COP15 calling attention to indigenous rights

COP15_LOGO_MedCOPENHAGEN, Denmark – Indigenous peoples of the Amazon, the Arctic, the islands of the Pacific Ocean and communities throughout the world that depend on their natural ecosystem for sustenance, livelihood and culture have front row seats to climate change, some painfully watching as their lands experience its earliest and most devastating impacts.

Yet they have little say in the 15th United Nations Framework Convention on Climate Change negotiations that began Dec. 8, something that Inupiat Patricia Cochran, chair of the Indigenous Peoples Global Summit on Climate Change said, “epitomizes climate injustice.”

The historic climate talks aimed at reworking agreements to combat climate change when the 1997 Kyoto Protocol – a pact of agreed targets emissions between 37 industrialized countries and the European Union runs out, offers indigenous peoples a critical venue: the eyes of the world.

There’s little question on the part of those “on the ground” that not only is climate change happening, it is happening now and it is happening fast. These indigenous communities are living proof that climate change is hurting people and animals alike.

“It’s not only an Arctic issue, but it’s so very real here,” says long time Gwichi’in Arctic Village leader Sarah James. The Global Gender and Climate Alliance is filming James’ efforts to call attention to climate change and the industrial development that affects the ecology of the Arctic.

“The permafrost just melts away now, drains the lakes, leaves a fire hazard,” James says. The Gwichi’in have counted eighteen vanished lakes, entire ecosystems perished. “The fires burn the lichen the caribou depend on. It’s displacing and disorienting the animals. It confuses people even.”

And it’s poised to get worse. The intent of the UNFCCC proposals known as ‘Reduced Emissions from Reforestation and Forest Degradation’ is to halt deforestation by having governments of developing nations agree to protect forestlands designated a carbon sink to help stabilize the system thrown off-kilter by industrial emissions. REDD is expected to play a key role in the post-Kyoto agreement.

Supporters say that properly designed policy offers unprecedented opportunities to create sustainable livelihoods for forest people while safeguarding biodiversity and services provided by healthy forest ecosystems.

But a new report by Survival International says too little attention is given to the impacts these measures are having or will potentially have on indigenous peoples. REDD makes it easier for governments, corporations and others to lay claim to, exploit and, “in some cases,” destroy indigenous lands under the guise of climate change, says the report. Activists already report increased human rights violations such as forced evictions.

A growing chorus of environmental scientists and educators including Forests and European Union Resource Network say that allowing nations to trade designated carbon sinks for added carbon emissions would only justify more emissions by putting fossil fuel users over their allowance under the Kyoto Protocol. Environmental groups say linking REDD with emissions trading allows industrial nations to find novel places to bury their emissions rather than cut back.

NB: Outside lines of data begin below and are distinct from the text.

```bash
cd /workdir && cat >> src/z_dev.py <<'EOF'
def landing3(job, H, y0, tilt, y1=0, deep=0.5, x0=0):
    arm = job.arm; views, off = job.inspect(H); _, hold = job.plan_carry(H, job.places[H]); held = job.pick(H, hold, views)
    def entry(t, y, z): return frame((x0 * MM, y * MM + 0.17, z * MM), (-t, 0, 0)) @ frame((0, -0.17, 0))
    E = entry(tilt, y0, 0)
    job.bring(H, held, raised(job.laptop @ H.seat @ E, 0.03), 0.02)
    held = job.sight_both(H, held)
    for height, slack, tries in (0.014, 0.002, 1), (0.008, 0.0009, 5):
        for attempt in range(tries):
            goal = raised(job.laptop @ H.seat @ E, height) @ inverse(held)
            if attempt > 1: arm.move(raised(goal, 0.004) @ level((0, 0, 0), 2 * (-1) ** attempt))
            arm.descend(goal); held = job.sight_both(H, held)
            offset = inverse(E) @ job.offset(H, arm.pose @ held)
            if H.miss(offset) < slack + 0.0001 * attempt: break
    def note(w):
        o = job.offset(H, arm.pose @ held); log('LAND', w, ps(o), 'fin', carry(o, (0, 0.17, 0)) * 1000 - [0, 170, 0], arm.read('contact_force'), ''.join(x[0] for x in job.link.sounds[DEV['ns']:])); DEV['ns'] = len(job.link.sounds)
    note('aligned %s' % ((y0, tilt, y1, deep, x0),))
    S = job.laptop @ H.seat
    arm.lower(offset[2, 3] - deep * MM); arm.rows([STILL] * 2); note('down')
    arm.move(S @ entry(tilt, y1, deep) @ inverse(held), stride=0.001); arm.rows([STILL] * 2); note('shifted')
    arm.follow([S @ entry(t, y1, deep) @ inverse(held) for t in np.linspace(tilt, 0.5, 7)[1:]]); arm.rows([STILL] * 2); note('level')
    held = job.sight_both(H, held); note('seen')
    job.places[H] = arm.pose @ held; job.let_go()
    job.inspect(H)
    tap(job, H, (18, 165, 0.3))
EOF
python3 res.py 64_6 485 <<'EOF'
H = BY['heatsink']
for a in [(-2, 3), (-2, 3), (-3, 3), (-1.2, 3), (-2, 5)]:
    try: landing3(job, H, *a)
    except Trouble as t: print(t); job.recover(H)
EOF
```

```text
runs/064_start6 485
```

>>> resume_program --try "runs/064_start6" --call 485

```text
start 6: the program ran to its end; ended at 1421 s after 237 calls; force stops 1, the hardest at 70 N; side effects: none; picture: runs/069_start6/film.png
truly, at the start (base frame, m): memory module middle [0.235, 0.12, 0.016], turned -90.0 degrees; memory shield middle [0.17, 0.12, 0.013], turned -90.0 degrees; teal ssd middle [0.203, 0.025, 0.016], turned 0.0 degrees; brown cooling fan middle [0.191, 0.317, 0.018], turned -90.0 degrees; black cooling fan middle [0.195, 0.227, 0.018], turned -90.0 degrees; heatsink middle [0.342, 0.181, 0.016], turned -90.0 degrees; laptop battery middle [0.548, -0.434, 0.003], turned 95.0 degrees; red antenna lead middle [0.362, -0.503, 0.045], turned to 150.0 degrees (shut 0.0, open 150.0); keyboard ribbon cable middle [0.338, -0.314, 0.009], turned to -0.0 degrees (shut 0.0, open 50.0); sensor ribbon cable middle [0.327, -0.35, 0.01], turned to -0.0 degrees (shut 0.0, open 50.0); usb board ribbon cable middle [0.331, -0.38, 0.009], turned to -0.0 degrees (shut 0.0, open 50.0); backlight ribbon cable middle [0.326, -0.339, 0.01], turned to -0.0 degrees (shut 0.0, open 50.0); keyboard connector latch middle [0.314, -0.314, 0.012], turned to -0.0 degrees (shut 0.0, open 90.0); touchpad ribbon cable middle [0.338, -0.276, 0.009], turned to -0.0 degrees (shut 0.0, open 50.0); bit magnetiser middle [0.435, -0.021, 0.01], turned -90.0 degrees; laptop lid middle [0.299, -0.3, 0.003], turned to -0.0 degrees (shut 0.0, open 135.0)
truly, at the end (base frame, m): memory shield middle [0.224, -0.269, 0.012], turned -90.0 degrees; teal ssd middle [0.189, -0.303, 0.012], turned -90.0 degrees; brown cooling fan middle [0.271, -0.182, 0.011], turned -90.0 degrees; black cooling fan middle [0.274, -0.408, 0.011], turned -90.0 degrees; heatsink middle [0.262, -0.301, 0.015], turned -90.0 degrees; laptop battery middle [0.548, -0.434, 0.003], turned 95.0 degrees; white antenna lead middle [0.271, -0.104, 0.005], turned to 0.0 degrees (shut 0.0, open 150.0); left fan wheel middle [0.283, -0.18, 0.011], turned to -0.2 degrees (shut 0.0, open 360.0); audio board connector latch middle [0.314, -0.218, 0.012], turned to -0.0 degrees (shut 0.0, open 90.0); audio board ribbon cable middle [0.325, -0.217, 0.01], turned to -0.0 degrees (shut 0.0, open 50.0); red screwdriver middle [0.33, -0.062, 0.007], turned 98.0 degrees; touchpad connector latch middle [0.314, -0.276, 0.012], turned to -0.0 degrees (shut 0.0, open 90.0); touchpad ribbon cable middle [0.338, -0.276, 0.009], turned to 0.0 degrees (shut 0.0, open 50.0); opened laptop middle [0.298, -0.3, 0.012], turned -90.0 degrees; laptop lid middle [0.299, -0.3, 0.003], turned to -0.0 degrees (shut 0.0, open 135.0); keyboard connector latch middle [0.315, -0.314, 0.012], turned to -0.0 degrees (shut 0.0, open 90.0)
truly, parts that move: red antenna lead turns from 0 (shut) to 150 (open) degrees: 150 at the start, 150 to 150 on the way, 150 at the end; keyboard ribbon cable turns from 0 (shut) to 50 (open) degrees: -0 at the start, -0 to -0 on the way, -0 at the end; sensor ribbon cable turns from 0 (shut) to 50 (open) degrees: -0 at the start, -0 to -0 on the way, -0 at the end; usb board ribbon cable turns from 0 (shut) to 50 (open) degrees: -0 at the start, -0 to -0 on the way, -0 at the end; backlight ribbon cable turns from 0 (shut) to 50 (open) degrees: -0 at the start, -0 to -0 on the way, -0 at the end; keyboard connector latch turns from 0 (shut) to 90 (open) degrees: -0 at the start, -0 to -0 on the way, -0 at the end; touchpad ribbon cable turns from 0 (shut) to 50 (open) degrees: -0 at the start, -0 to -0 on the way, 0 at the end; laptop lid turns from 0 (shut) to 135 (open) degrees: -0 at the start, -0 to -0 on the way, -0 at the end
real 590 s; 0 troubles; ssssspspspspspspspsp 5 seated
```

REDD schemes “threaten our rights and our very existence,” the International Forum of Indigenous Peoples on Climate Change has said. Consultations often take the form of simply informing their communities, and instead “need to include all affected and involved indigenous peoples, and our representative organizations.”

The agendas of indigenous delegations includes a discussion of REDD at a special Indigenous Day symposium Dec. 12.

The U.S.-based Indigenous Environmental Network sent 15 delegates to COP15 including executive director Tom Goldtooth, lead energy and climate organizer Jihan Gearon, tar sand indigenous organizer Clayton Thomas-Muller, and tribal campus climate challenge organizer Kandi Mossett. “We are currently meeting to discuss our actions strategy,” Mossett said at the start of the talks. “IEN is looking into doing five direct actions while we are here.”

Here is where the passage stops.